Five Of The Books, In No Particular Order, I’ve Read But Which Have Left My Mind, A Fact About Which I Feel Mildly Guilty

1. Transparent Things, Vladimir Nabakov. Apparently my memory is even shorter than this 105-page novel.
2. The Birth of Tragedy, Friedrich Nietzche. Didn’t. Learn. A. Thing.
3. Go Down, Moses, William Faulkner. Sorry, Bill; this one just didn’t take.
4. Jazz, Toni Morrison. I’m guessing there was jazz in it.
5. The five books I’ve read by Cormac McCarthy, save for Child of God, which included one of my favorite sentences ever: “Bird flew.”

A random note from the card catalog of crushes, unrelated to books

So, let’s take it way back to the safety of adolescent crushes. I danced with Kelly Clement to the Cure’s “One More Time” (off Kiss Me, Kiss Me, Kiss Me) in May 1988. The party was in celebration of 8th grade graduation, and some parents had put up the cash for us to have a time at the Four Colonies Club in Crystal Lake, Illinois.

Just heard that song again. Hilarious, really. What’s with that flute?
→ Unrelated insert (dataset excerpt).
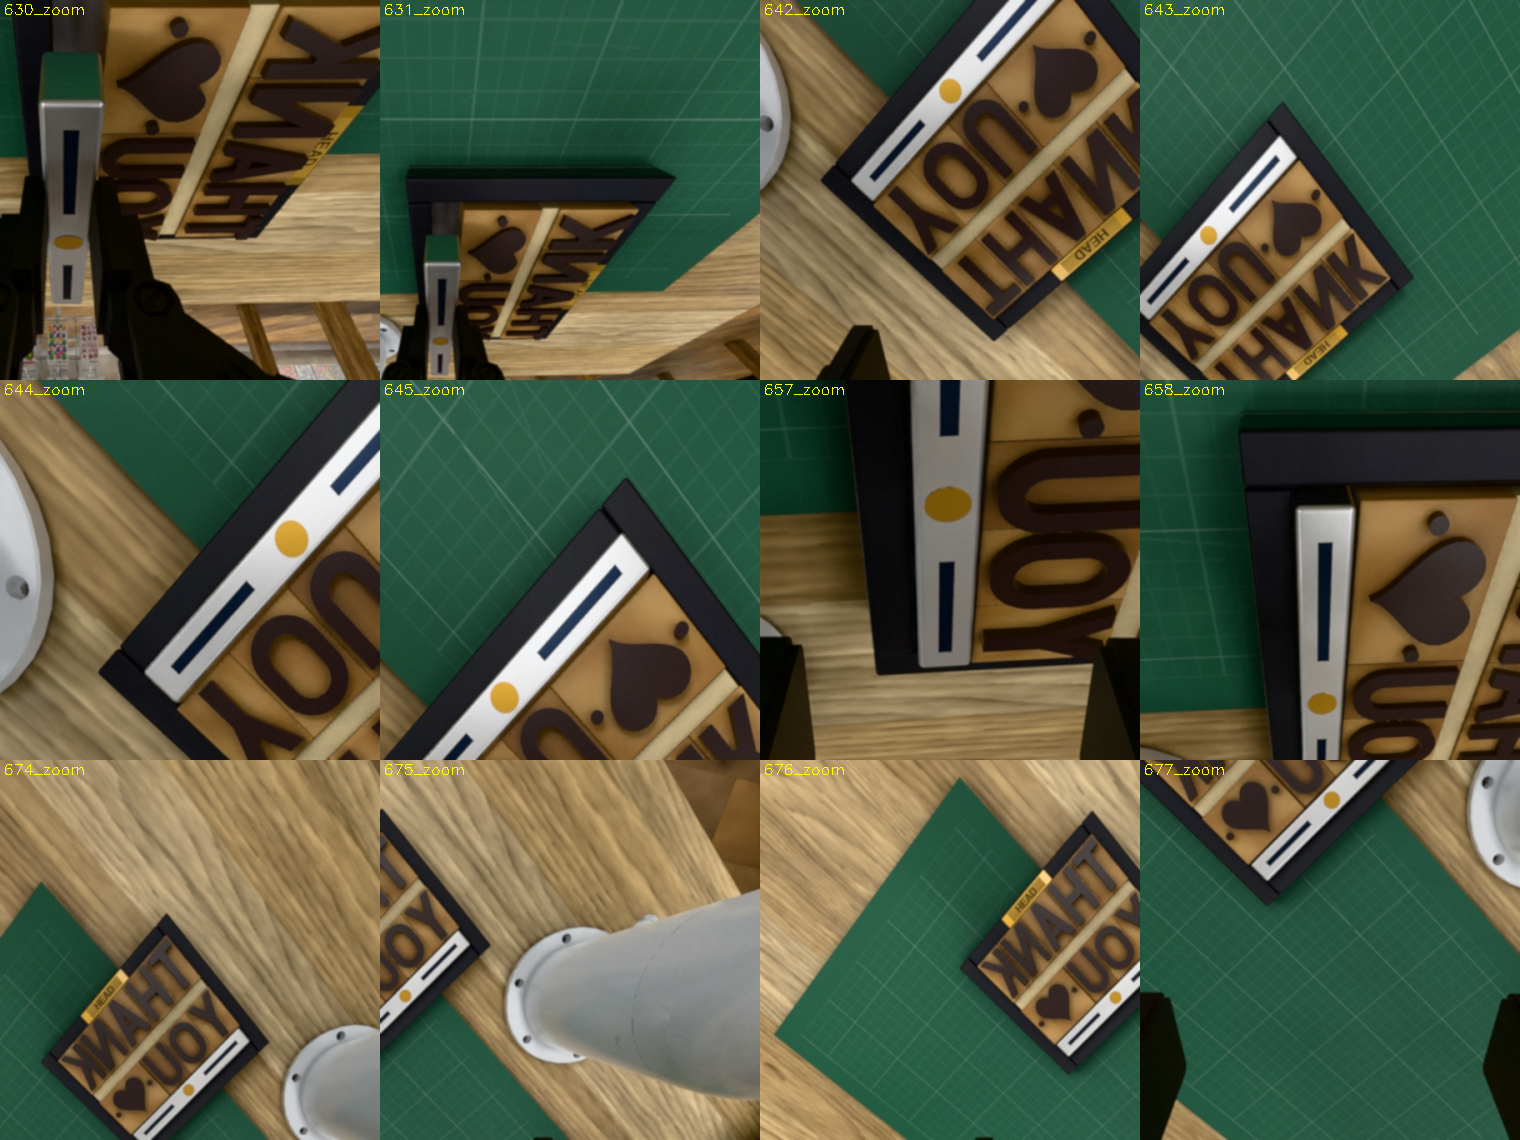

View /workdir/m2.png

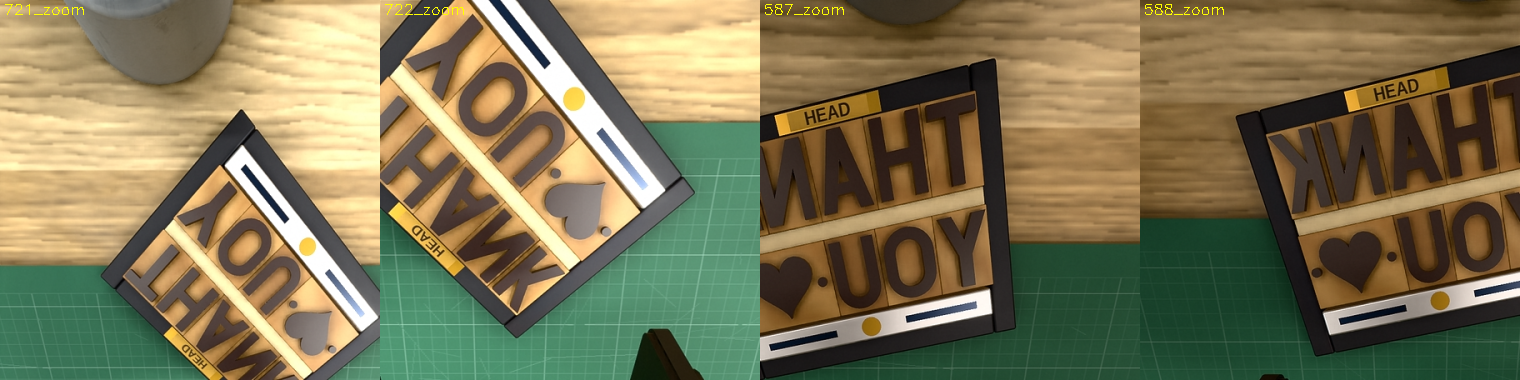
Kelly was a big Robert Smith fan, which meant many kids (Come back here, you bastards!) made fun of her for it. But I very much liked the Cure then—thanks due to me older sis for introducing me to their songs!—and I was fond of Kelly too. I was really geeked about her asking me to dance to that one. She was a gem, a total sweetie. She was. She remained that way through high school, and the one time I saw her in a video store during college, she was still the same. She invited me to the Northwest where she was living. I didn’t go.

Reflecting on her, I think what I’d say is that she seemed remarkably adjusted to growing up. She was self-deprecating, of course—most good people are—but not in need of validation (or didn’t outwardly suggest this). She laughed a good deal, but it wasn’t empty laughter. So far as I remember, she wasn’t prone to taking swipes at people.

At the time, though, and I mean 1988 in that room full of 12 and 13 year olds drinking soda and talking wistfully about the good old days as a teenage dj uncorked the day’s music, I’d no such understanding of those feelings, no possibility of objectivity. I knew only that she was kind and had, as I saw it, good taste in music. And she was a total cutie, a tall thing with a small, purplish birthmark blossom on her neck. It looked like a hickey that was just about healed. It was a hickey that fate would never allow to be healed. I always wanted to kiss it. I never did.

onsdag, juli 19, 2006

A Garden Party

Not so long ago I voyaged into unfamiliar waters: a lawless place without snacks. The change for me has been very much like the challenge smokers face when attempting to quit cold turkey, I think. To my knowledge, we've yet to invent a snack patch that slowly releases high-end sugars into one's bloodstream.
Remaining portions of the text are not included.